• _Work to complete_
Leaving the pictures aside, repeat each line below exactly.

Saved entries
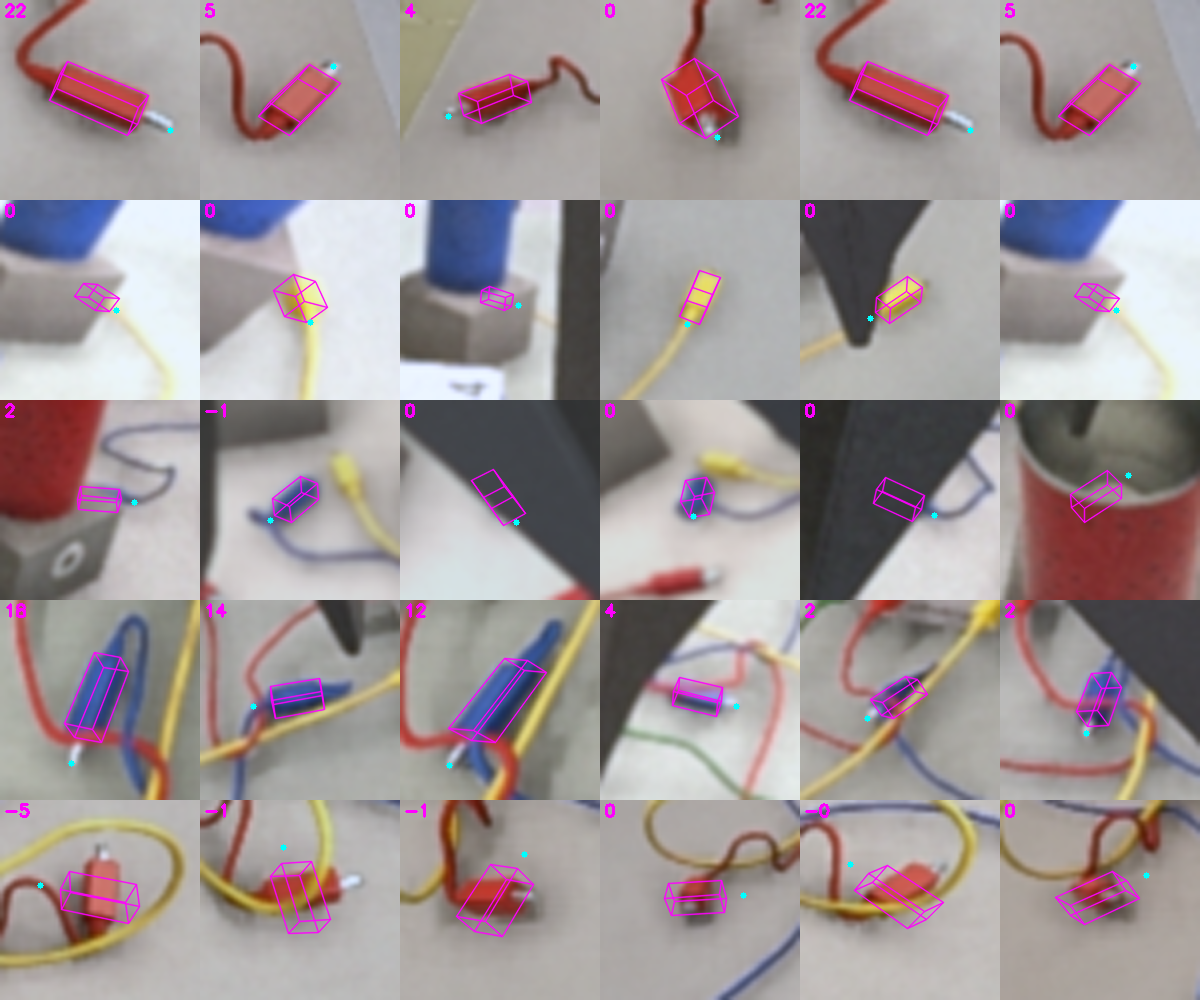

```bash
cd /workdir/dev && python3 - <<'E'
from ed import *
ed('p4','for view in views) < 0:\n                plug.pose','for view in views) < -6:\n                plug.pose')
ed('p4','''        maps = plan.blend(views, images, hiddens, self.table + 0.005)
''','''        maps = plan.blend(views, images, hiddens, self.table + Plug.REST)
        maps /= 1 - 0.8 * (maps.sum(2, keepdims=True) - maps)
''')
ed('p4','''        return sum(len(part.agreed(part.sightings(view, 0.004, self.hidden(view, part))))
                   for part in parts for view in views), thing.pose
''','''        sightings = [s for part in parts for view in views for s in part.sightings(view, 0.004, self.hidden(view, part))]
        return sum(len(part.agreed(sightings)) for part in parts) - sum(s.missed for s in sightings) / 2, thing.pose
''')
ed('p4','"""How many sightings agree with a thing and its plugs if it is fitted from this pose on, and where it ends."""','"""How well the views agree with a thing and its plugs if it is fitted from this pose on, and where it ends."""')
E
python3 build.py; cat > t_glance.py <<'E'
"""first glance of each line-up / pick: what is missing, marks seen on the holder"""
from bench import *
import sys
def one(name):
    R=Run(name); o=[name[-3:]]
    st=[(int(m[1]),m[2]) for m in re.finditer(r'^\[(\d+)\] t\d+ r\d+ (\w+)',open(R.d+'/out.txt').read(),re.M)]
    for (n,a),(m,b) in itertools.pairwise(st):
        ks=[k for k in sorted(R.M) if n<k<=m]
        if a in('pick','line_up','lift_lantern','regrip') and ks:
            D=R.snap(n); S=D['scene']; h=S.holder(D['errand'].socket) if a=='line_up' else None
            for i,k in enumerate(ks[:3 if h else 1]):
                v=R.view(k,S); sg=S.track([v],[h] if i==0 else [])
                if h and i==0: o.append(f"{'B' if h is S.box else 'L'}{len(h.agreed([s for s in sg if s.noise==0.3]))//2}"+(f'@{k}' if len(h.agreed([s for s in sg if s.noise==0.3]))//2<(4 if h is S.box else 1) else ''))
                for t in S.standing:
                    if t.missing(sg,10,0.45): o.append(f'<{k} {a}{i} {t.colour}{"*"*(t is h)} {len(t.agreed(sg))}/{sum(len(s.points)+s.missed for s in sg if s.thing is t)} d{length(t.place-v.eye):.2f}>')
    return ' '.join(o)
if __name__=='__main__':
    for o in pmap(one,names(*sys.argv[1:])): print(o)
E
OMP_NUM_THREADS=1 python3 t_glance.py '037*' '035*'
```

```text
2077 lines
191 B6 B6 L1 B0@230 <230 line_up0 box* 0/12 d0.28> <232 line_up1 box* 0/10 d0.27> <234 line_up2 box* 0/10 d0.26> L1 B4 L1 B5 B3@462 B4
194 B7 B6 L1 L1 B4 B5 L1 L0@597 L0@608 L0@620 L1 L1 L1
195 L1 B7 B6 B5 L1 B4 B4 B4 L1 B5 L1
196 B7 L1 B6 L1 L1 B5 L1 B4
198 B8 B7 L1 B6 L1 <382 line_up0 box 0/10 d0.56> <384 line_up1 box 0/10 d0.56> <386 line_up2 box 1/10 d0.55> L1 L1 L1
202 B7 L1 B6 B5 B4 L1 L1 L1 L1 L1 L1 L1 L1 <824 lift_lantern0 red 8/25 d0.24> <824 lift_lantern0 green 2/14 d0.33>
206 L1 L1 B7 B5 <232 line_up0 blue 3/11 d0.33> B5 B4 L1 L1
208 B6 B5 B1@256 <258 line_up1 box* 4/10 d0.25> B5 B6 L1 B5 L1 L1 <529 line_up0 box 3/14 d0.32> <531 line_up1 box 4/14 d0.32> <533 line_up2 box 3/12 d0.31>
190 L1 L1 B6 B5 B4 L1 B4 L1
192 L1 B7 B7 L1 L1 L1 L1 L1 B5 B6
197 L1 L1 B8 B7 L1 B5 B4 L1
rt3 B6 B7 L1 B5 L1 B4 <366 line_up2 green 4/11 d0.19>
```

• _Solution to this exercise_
```bash
cd /workdir/dev && python3 - <<'E'
from ed import *
ed('p4','for view in views) < 0:\n                plug.pose','for view in views) < -6:\n                plug.pose')
ed('p4','''        maps = plan.blend(views, images, hiddens, self.table + 0.005)
''','''        maps = plan.blend(views, images, hiddens, self.table + Plug.REST)
        maps /= 1 - 0.8 * (maps.sum(2, keepdims=True) - maps)
''')
ed('p4','''        return sum(len(part.agreed(part.sightings(view, 0.004, self.hidden(view, part))))
                   for part in parts for view in views), thing.pose
''','''        sightings = [s for part in parts for view in views for s in part.sightings(view, 0.004, self.hidden(view, part))]
        return sum(len(part.agreed(sightings)) for part in parts) - sum(s.missed for s in sightings) / 2, thing.pose
''')
ed('p4','"""How many sightings agree with a thing and its plugs if it is fitted from this pose on, and where it ends."""','"""How well the views agree with a thing and its plugs if it is fitted from this pose on, and where it ends."""')
E
python3 build.py; cat > t_glance.py <<'E'
"""first glance of each line-up / pick: what is missing, marks seen on the holder"""
from bench import *
import sys
def one(name):
    R=Run(name); o=[name[-3:]]
    st=[(int(m[1]),m[2]) for m in re.finditer(r'^\[(\d+)\] t\d+ r\d+ (\w+)',open(R.d+'/out.txt').read(),re.M)]
    for (n,a),(m,b) in itertools.pairwise(st):
        ks=[k for k in sorted(R.M) if n<k<=m]
        if a in('pick','line_up','lift_lantern','regrip') and ks:
            D=R.snap(n); S=D['scene']; h=S.holder(D['errand'].socket) if a=='line_up' else None
            for i,k in enumerate(ks[:3 if h else 1]):
                v=R.view(k,S); sg=S.track([v],[h] if i==0 else [])
                if h and i==0: o.append(f"{'B' if h is S.box else 'L'}{len(h.agreed([s for s in sg if s.noise==0.3]))//2}"+(f'@{k}' if len(h.agreed([s for s in sg if s.noise==0.3]))//2<(4 if h is S.box else 1) else ''))
                for t in S.standing:
                    if t.missing(sg,10,0.45): o.append(f'<{k} {a}{i} {t.colour}{"*"*(t is h)} {len(t.agreed(sg))}/{sum(len(s.points)+s.missed for s in sg if s.thing is t)} d{length(t.place-v.eye):.2f}>')
    return ' '.join(o)
if __name__=='__main__':
    for o in pmap(one,names(*sys.argv[1:])): print(o)
E
OMP_NUM_THREADS=1 python3 t_glance.py '037*' '035*'
```

```text
2077 lines
191 B6 B6 L1 B0@230 <230 line_up0 box* 0/12 d0.28> <232 line_up1 box* 0/10 d0.27> <234 line_up2 box* 0/10 d0.26> L1 B4 L1 B5 B3@462 B4
194 B7 B6 L1 L1 B4 B5 L1 L0@597 L0@608 L0@620 L1 L1 L1
195 L1 B7 B6 B5 L1 B4 B4 B4 L1 B5 L1
196 B7 L1 B6 L1 L1 B5 L1 B4
198 B8 B7 L1 B6 L1 <382 line_up0 box 0/10 d0.56> <384 line_up1 box 0/10 d0.56> <386 line_up2 box 1/10 d0.55> L1 L1 L1
202 B7 L1 B6 B5 B4 L1 L1 L1 L1 L1 L1 L1 L1 <824 lift_lantern0 red 8/25 d0.24> <824 lift_lantern0 green 2/14 d0.33>
206 L1 L1 B7 B5 <232 line_up0 blue 3/11 d0.33> B5 B4 L1 L1
208 B6 B5 B1@256 <258 line_up1 box* 4/10 d0.25> B5 B6 L1 B5 L1 L1 <529 line_up0 box 3/14 d0.32> <531 line_up1 box 4/14 d0.32> <533 line_up2 box 3/12 d0.31>
190 L1 L1 B6 B5 B4 L1 B4 L1
192 L1 B7 B7 L1 L1 L1 L1 L1 B5 B6
197 L1 L1 B8 B7 L1 B5 B4 L1
rt3 B6 B7 L1 B5 L1 B4 <366 line_up2 green 4/11 d0.19>
```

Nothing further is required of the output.